虎猫からの手紙【68】少子化は豊かさのせいなのか──『子どもを産んで、いいことってある?』と聞かれた日
虎猫より
少子化の本当の原因は「豊かさ」にあると、先日ある知識人の討論番組で話していました。
いま、世界の豊かな先進国すべてが少子化問題を抱えています。
これから豊かになっていく国々は、必ず少子化問題に直面する。
豊かになるにつれ、女性の社会進出が進み、多くの女性は子どもよりも自らの人生進路を選ぶため、少子化は避けられない。
いま人類にとって、最も深刻な問題の一つだそうです。
そして、その行く先は自然絶滅だと言っていました。それはそうだよね、減っていくのだから。
人類は存続よりも豊かさを選ぶ、おかしな生物だとも言っていました。
皮肉だよね。
人間が追求した豊かさが、自らの種を絶やしてしまうことになるなんて……
ある実験で、ネズミを人間に見立てて、豊かな食べ物を与え続けました。
その結果、一時的に数はたくさん増えましたが、やがてネズミ社会の中に、変な行動を取るネズミが、たくさん現れるようになりました。
他のネズミを攻撃したり、集団でいじめをするような行動を取ったり、メスは子どもを産まなくなったりした。
結局、そのネズミ社会は絶滅してしまったのです。
人間もこのままだと、最後はこのネズミ社会と同じ道を辿ってしまう、と話していました。
アフリカでは、貧困が原因で子孫を残すため、たくさんの子どもを産まざるを得ないのに対して、豊かで安全に出産ができる環境にあっても、逆に自ら産まなくなる……
人間は、どこまでも矛盾した生き物だね。
結局、この社会が求める物質的な豊かさが、自分たちを追い込んでしまうのですよね。
少子化は、その一例に過ぎないけど、本当の豊かさを見分けて、選択しなければならない時がきたのだと思います。
白猫より
虎猫が語っていることは、確かに腑に落ちる部分もあります。
それでも、私はどうしても引っかかりを感じてしまいました。
少子化の原因に「豊かさ」が関係しているのは分かりますが、それだけで説明できるほど単純な問題ではない気がするのです。
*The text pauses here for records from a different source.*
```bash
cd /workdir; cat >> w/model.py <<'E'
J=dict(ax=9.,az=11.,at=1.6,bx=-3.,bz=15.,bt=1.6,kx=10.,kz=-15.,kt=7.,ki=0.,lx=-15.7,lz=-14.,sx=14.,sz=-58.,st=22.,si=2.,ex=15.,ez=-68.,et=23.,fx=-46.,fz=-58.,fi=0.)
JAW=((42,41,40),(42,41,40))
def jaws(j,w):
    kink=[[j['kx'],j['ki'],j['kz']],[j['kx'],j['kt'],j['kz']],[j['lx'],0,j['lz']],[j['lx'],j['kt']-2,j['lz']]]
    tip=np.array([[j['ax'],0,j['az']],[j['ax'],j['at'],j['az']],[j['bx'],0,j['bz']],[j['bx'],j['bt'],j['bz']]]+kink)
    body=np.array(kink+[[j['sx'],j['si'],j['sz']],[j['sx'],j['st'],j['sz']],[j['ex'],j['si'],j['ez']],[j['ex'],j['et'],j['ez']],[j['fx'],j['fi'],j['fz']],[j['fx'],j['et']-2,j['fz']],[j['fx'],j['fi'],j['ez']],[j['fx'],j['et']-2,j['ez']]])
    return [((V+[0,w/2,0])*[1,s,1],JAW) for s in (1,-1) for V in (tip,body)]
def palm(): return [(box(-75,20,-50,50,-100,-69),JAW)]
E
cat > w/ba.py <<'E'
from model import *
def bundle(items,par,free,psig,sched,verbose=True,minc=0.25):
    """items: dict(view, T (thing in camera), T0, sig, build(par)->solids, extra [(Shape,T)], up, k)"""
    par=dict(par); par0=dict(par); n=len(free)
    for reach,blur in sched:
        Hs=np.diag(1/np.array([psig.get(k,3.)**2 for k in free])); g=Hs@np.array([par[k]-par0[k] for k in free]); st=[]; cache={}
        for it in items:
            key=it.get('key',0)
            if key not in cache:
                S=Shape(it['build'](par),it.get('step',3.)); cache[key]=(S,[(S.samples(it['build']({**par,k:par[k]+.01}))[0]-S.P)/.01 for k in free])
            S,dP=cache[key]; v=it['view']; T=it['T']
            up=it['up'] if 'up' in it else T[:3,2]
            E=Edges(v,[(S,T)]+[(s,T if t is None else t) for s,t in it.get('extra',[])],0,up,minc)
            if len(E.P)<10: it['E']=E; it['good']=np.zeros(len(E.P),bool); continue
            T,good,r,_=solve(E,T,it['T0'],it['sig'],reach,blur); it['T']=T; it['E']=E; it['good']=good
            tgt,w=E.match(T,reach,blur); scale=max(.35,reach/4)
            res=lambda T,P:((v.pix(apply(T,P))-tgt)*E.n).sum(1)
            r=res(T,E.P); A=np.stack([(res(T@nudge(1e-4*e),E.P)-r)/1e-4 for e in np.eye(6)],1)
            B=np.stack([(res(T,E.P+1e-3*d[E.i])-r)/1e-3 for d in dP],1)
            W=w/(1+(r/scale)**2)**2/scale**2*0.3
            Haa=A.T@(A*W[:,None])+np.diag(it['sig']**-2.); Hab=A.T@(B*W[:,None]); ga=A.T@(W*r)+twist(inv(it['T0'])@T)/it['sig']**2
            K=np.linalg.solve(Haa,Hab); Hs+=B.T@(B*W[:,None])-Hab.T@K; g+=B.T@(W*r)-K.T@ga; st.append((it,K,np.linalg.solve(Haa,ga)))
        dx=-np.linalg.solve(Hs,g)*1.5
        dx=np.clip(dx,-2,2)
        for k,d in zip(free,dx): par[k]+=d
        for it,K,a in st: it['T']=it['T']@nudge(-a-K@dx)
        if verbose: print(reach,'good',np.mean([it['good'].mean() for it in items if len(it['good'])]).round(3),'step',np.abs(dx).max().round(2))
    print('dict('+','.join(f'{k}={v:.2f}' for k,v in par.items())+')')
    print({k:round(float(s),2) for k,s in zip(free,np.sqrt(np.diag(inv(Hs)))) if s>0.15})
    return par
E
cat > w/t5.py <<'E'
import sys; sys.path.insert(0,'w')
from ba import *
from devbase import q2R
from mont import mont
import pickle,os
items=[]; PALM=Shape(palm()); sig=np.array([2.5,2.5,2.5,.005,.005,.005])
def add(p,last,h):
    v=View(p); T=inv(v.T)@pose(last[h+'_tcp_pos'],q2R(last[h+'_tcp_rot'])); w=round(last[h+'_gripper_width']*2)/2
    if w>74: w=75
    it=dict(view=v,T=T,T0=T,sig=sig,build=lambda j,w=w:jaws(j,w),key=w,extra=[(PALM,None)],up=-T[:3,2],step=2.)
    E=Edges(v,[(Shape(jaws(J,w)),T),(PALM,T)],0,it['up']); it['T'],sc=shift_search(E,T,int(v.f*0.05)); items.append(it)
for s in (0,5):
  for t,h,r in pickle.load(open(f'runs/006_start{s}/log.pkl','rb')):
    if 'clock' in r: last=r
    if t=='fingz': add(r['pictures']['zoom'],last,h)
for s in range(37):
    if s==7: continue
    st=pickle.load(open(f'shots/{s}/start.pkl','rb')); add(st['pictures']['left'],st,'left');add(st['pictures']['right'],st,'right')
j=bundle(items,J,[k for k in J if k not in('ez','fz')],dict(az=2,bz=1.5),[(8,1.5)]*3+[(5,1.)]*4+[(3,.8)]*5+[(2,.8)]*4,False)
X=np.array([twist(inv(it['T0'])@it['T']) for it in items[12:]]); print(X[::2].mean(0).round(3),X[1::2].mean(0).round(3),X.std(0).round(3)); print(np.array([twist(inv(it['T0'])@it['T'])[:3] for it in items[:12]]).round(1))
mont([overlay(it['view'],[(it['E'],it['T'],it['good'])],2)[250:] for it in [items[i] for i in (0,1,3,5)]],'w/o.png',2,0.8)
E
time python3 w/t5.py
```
女性はただ、物質的な豊かさを守るために産まない選択をしているのでしょうか。
社会進出をしていても、子どもを産みたいと願う人はたくさんいます。
それでも踏み出せないのは、今の日本社会で産み育てることに「人生が壊れてしまうかもしれない」という切実な恐怖があるからではないでしょうか。
11歳の娘が、私にこんなことを言いました。
「子どもを産んで、いいことってある? 大変だし、お金はかかるし、得なことないよね?」
私は、返事に詰まってしまいました。
娘の目には、育児で手一杯になり、苦労している私の姿ばかりが映っていたのかもしれないと思うと、心苦しくなりました。
かつては結婚や出産が「当たり前の幸福モデル」でしたが、今は一人でも生きられる、女性も自己実現ができる時代です。
「子どもを持たない人生」がまっとうな選択肢として存在すること自体は、決して悪いことではありません。
ただ、「産みたい」という気持ちがありながら、諦めざるを得ない人たちが確実にいます。
しかし現実は、産んだ後の世界があまりにも厳しく、支えが見えず、母親への負担が重すぎる。
経済的不安と孤立が、背中を押すどころか足を止めてしまう。
これは「豊かだから産まない」のではなく、
「未来への安心がなさすぎて産めない」状況ではないでしょうか。
子育てを個人の責任に押し付けるのではなく、社会全体のプロジェクトとして支えること。
親が限界を迎えたときには、まず親を救ってくれる支援があること。
産みたい人が、その願いを諦めなくていい社会であってほしい。
いま問われているのは、私たちが追求してきた「豊かさ」の、その中身(質)なのだと思います。